思索の日記 (クリックで全体が表示されます)

武田康弘の思索の日記です。「恋知」の生を提唱し、実践しています。白樺教育館ホームと共に

「国家のため」「国家を愛する」という言説は、成立しません。

2010-02-19 | 社会思想

国家のために、国家を愛する、
国家の意思、国家の欲望、
という言い方、考え方は、まったく意味不明としか言えません。

人間や自然を「愛する」、みなの「ために」、わたしたち国民の「意思」、誰かさんの「欲望」というのは、よく分かりますが、
「国家の」、という言い方・考え方は、内容がなく、意味が取れません。

かつて、埼玉を本拠地に活動していた「プロ教師の会」(河上亮一氏、諏訪哲二氏ら)という団体は、「学校は国家空間である」として、教師や生徒の自由はない、と主張していましたが、この「学校は国家がつくったものだから自由はない」という主張なども、論理を超越した形而上学的言辞でしかありません。言うまでもなく、学校をつくっているのも、国家をつくっているのも、自由で対等なわたしたち主権者の「一般意思」であり、それとは異なるところに国家意思があるとするのは、近代民主主義国家においては原理上許されないからです。

主権者の公共的意思=公論により、国家は、その内容も形もつくられるのであり、もしそうでないならば、主権者とは別に主権者を超越した「何者」かが存在していることになります。
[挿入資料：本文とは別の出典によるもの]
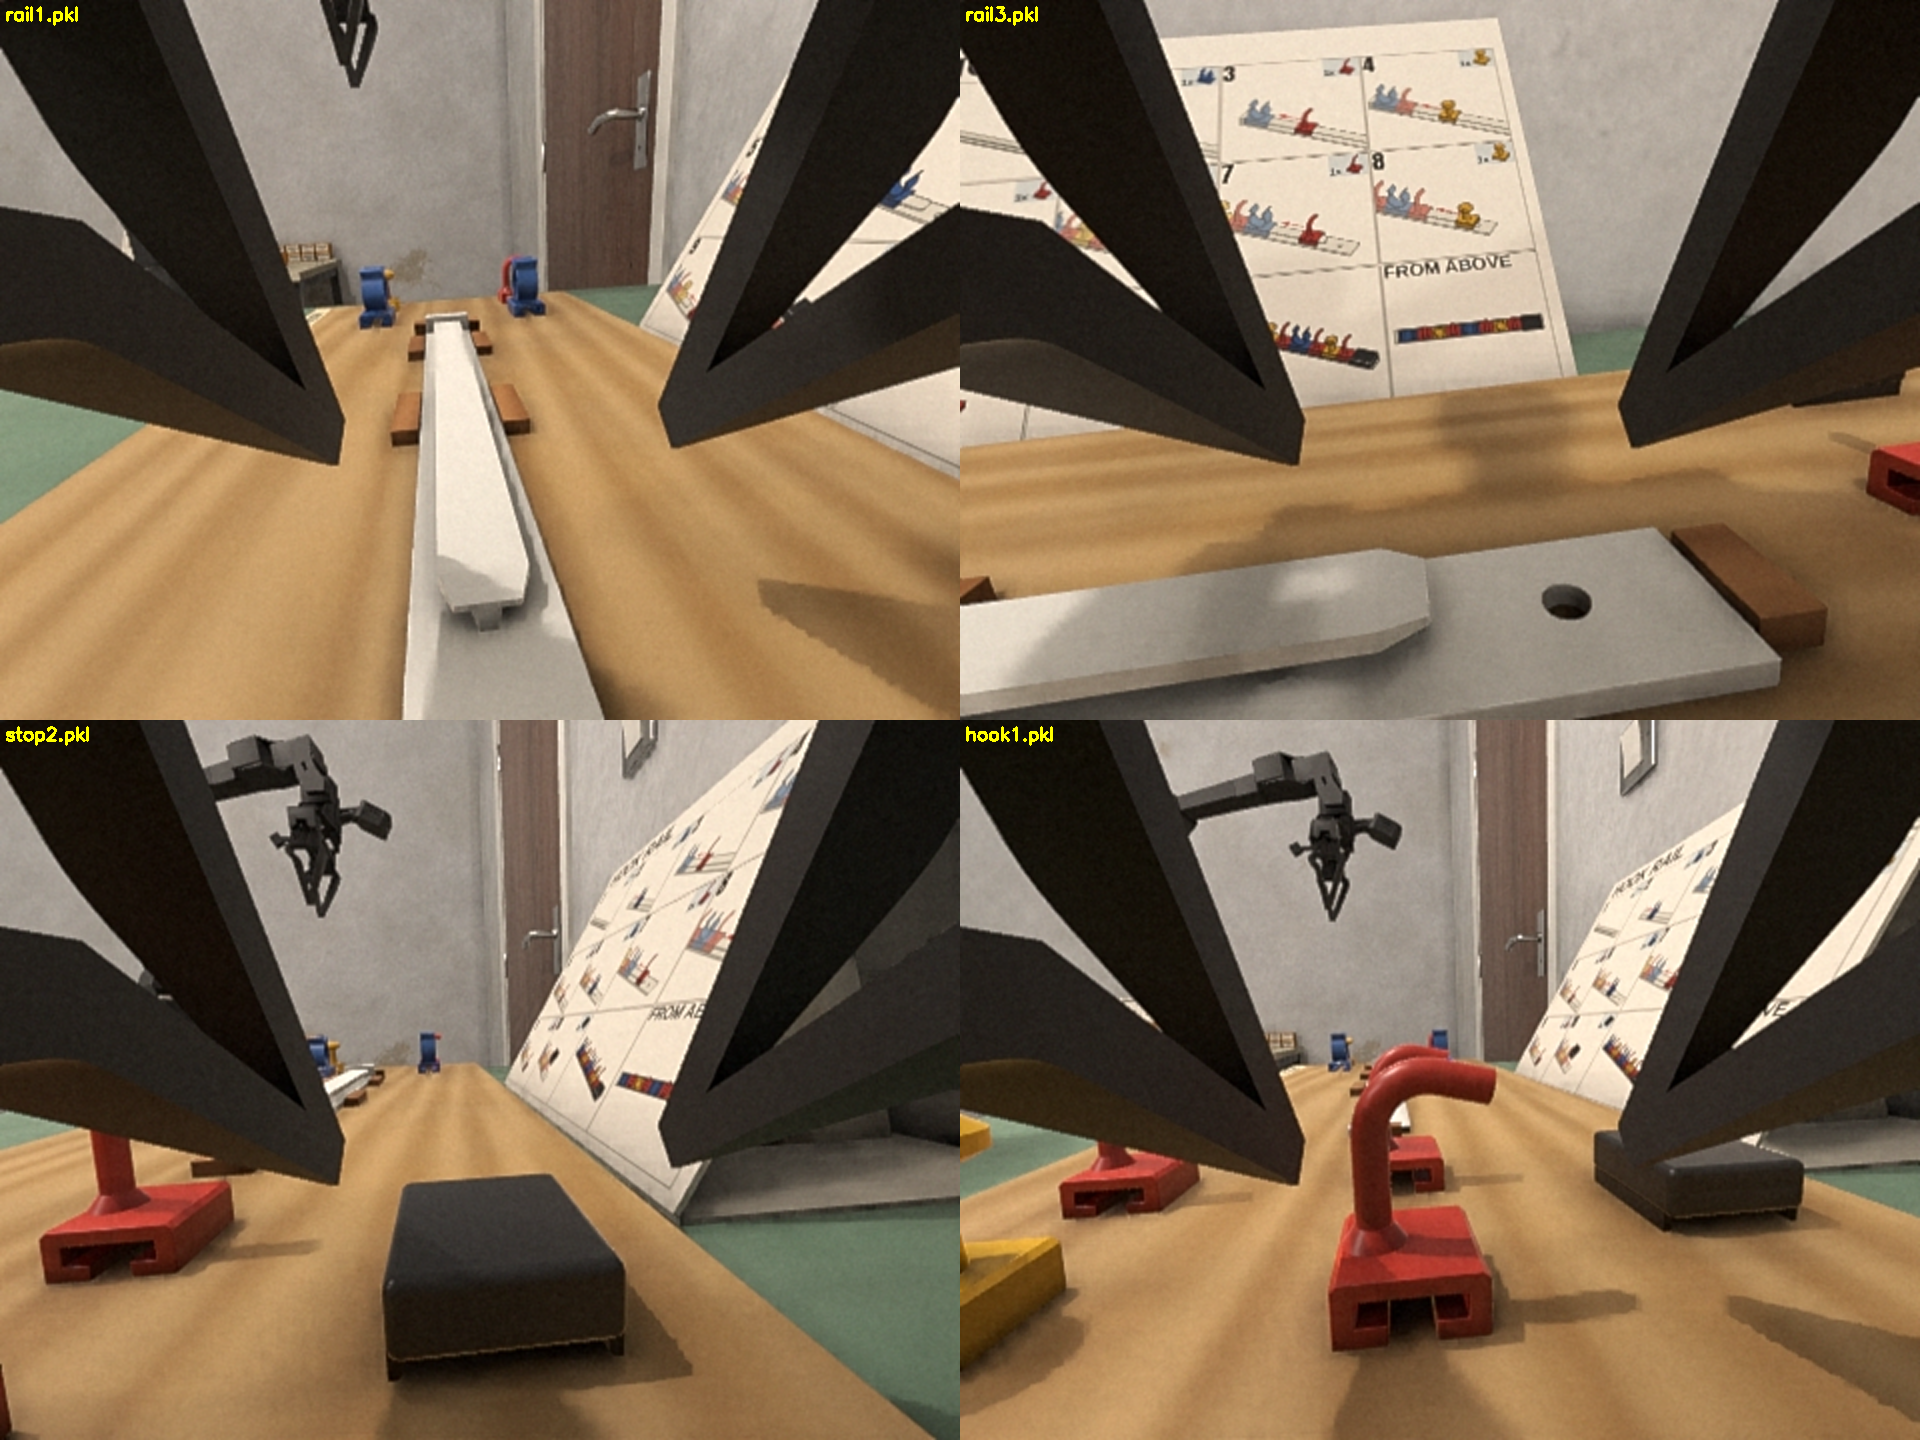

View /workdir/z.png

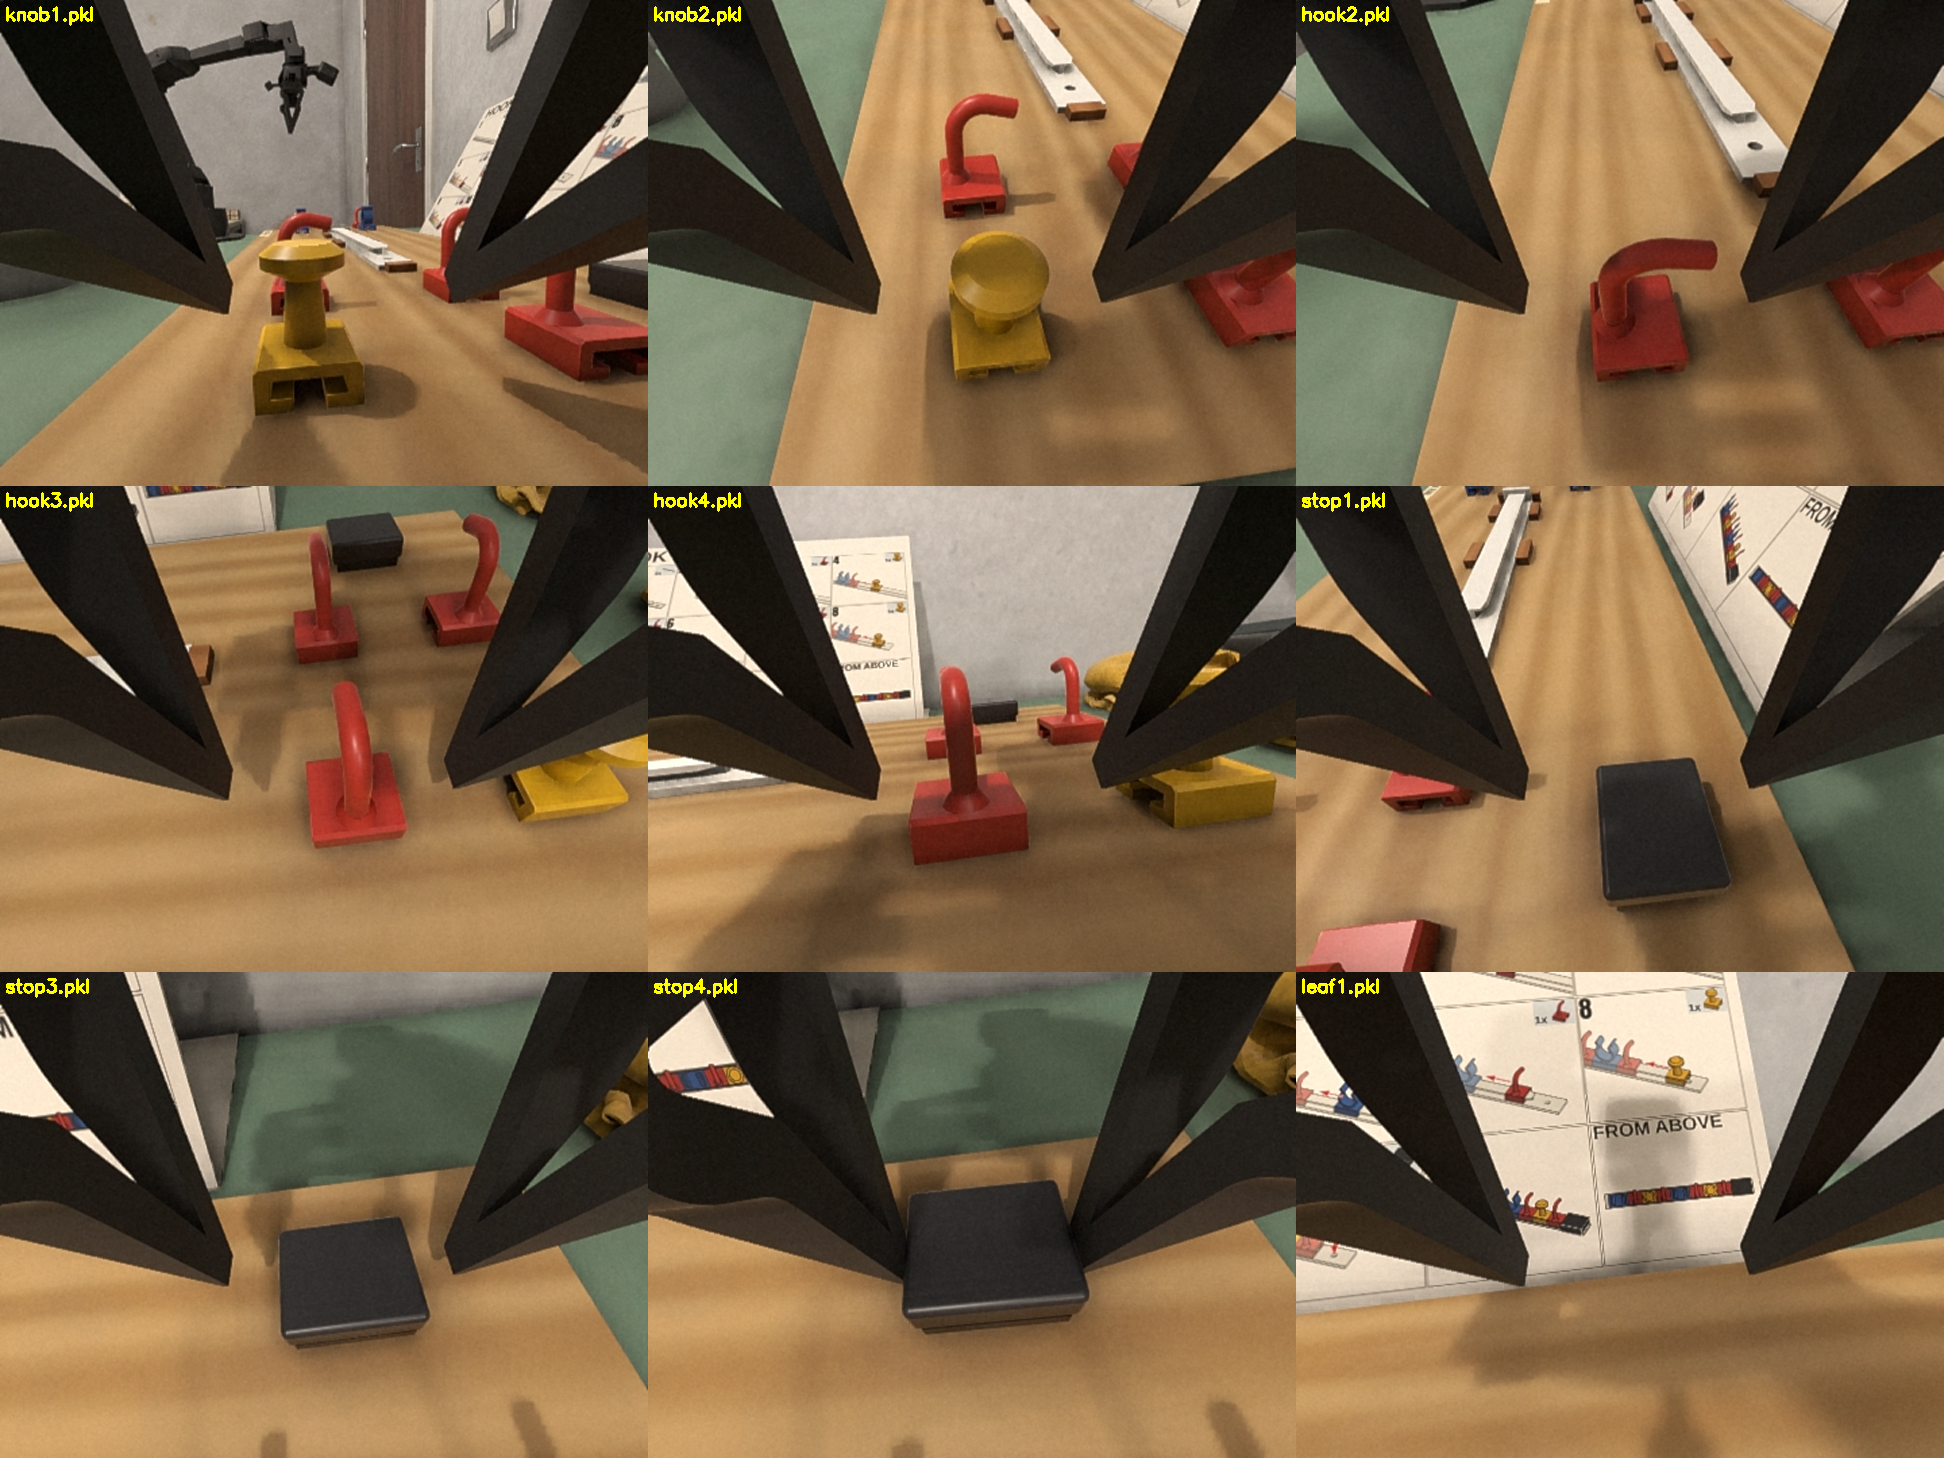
わが国における天皇という存在も、憲法1条にある通り、「主権の存する日本国民の総意に基づく」ものであり、どのように天皇および皇室を遇するかは、主権者である国民の一般意思のみが決定するわけです。「主権在民」とはそういう意味であり、これは近代民主主義国家が成立するための原理中の原理です。

社会思想においては、よく意味が分かる言葉で語り合うことが大切です。共同主観を形成することが求められているのですから。「国家のため」・・・というような曖昧で明瞭な像を結ばない言葉には何の利益もありませんし、しばしば極めて有害です。もし、「国家の」と言うのならば、誰もが納得する説明をしなければなりませんが、それは不可能でしょう。